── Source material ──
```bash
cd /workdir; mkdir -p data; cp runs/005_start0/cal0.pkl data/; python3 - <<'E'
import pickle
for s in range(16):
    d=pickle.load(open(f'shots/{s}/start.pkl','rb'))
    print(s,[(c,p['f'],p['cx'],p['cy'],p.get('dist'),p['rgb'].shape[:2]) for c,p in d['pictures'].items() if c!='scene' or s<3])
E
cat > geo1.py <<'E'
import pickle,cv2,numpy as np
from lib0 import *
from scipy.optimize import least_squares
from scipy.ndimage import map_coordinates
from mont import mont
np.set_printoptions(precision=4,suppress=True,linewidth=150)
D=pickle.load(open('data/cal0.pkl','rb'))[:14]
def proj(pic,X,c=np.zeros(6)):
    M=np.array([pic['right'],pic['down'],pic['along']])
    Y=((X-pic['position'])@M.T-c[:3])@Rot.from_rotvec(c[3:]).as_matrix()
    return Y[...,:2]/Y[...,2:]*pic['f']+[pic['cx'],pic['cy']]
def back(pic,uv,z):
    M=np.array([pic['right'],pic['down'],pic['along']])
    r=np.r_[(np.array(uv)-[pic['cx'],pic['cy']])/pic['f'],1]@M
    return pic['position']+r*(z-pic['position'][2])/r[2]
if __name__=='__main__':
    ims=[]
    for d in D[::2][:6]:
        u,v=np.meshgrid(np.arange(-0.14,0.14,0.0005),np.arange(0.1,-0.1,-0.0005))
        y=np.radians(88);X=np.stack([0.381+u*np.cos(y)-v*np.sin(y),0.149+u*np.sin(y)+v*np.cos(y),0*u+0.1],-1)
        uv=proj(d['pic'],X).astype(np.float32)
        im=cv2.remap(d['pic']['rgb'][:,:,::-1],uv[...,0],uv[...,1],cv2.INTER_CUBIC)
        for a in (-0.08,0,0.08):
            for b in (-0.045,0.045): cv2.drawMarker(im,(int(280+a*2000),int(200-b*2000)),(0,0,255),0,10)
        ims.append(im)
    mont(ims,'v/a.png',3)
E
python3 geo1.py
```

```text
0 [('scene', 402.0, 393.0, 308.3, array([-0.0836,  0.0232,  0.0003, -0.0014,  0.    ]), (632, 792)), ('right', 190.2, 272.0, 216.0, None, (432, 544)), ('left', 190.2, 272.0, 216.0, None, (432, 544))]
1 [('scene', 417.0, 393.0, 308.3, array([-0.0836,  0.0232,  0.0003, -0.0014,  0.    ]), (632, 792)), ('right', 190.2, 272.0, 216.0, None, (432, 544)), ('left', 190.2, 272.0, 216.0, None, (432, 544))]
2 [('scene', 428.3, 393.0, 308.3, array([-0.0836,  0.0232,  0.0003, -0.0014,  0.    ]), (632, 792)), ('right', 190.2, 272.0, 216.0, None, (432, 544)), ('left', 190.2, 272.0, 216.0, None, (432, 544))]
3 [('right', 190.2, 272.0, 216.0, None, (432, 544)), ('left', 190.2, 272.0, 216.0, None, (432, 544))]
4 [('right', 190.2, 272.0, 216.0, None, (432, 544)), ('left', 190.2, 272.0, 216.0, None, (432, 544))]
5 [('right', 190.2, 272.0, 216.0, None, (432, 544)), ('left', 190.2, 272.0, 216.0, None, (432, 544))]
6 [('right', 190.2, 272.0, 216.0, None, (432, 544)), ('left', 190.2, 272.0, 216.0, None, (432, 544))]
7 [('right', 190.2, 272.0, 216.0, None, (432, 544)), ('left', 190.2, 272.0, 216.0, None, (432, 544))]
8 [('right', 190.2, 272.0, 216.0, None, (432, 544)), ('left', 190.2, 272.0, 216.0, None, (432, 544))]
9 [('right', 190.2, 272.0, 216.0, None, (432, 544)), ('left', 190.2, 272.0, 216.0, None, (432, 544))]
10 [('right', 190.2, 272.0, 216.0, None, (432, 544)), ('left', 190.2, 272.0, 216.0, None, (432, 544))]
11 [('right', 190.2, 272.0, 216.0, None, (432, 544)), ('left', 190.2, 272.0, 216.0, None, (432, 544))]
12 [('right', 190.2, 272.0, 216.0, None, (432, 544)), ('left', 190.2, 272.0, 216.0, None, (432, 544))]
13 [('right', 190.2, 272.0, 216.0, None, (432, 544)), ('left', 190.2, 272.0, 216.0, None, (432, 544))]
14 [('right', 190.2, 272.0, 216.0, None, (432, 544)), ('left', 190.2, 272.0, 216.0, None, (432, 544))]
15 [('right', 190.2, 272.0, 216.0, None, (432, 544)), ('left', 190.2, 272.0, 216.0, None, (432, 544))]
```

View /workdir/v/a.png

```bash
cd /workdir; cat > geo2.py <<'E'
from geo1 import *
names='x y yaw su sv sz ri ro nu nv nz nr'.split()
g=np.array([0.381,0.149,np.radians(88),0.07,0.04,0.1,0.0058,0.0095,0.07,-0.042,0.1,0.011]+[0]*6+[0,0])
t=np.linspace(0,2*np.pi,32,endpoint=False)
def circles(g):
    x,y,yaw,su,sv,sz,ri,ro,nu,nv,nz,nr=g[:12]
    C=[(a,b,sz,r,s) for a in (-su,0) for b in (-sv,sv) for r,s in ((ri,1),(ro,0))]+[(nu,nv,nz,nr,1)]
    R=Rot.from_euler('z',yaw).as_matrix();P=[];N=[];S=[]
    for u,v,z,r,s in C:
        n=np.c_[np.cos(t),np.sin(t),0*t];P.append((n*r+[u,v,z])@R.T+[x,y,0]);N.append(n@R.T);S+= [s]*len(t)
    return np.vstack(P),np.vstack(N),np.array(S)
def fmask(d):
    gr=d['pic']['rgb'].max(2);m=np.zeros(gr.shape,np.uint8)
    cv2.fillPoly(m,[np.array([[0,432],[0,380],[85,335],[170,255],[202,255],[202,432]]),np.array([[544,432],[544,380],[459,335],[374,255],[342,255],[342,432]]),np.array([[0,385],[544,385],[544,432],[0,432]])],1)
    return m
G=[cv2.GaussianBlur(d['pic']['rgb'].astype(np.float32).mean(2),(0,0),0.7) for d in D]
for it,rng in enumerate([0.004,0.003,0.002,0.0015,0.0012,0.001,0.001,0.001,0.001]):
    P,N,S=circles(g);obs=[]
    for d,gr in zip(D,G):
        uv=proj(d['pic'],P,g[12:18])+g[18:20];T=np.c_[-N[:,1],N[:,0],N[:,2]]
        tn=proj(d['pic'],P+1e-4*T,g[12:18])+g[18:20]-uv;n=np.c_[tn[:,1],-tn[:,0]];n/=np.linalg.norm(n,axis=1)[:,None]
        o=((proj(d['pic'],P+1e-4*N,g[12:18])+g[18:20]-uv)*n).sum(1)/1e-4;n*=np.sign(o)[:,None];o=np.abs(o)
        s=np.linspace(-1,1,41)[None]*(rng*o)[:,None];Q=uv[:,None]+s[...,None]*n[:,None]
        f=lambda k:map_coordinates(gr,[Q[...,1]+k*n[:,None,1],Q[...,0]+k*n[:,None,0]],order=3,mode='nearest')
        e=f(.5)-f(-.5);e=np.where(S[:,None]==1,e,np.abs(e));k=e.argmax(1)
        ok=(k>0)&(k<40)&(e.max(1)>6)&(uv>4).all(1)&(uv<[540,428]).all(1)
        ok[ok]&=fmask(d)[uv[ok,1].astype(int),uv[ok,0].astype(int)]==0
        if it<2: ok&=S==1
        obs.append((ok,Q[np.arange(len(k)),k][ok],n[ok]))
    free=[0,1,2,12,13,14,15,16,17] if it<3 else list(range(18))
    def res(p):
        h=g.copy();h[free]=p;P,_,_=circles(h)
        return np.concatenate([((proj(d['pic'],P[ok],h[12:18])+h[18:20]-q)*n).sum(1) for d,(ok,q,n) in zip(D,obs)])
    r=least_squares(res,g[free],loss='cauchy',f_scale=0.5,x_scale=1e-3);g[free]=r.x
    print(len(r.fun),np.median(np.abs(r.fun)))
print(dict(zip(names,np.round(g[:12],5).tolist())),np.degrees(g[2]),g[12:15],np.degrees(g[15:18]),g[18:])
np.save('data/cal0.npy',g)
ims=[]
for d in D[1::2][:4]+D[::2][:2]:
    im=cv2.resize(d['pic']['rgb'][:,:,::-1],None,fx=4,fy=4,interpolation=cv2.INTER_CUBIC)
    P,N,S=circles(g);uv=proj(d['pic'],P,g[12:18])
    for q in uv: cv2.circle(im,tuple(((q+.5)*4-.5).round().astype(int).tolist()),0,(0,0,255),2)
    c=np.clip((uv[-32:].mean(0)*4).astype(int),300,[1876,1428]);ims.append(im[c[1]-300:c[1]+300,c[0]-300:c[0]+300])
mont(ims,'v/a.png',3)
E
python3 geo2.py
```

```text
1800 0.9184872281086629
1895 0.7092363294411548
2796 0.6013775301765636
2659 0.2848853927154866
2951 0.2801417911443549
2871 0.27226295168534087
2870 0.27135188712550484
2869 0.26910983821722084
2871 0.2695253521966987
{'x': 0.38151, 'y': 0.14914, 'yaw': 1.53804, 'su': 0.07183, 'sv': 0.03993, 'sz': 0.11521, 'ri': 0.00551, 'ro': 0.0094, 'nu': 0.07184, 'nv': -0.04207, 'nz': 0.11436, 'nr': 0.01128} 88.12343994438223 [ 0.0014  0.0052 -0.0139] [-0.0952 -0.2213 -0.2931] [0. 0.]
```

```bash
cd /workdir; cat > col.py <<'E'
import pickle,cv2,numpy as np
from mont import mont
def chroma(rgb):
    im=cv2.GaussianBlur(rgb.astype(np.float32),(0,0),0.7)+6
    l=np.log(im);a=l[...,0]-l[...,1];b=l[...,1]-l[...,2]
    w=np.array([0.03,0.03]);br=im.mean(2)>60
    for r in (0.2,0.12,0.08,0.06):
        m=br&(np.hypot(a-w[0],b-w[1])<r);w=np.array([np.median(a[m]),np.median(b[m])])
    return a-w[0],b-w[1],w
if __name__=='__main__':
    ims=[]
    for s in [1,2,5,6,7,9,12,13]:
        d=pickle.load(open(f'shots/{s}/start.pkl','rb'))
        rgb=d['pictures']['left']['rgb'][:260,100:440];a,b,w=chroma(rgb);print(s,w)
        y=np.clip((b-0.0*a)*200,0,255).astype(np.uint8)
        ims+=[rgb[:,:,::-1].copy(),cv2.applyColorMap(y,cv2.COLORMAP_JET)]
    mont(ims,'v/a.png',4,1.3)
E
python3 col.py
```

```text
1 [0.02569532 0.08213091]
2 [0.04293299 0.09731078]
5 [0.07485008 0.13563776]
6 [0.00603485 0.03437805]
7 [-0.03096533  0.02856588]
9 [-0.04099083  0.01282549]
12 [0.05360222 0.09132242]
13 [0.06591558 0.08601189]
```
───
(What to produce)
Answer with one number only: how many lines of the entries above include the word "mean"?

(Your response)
3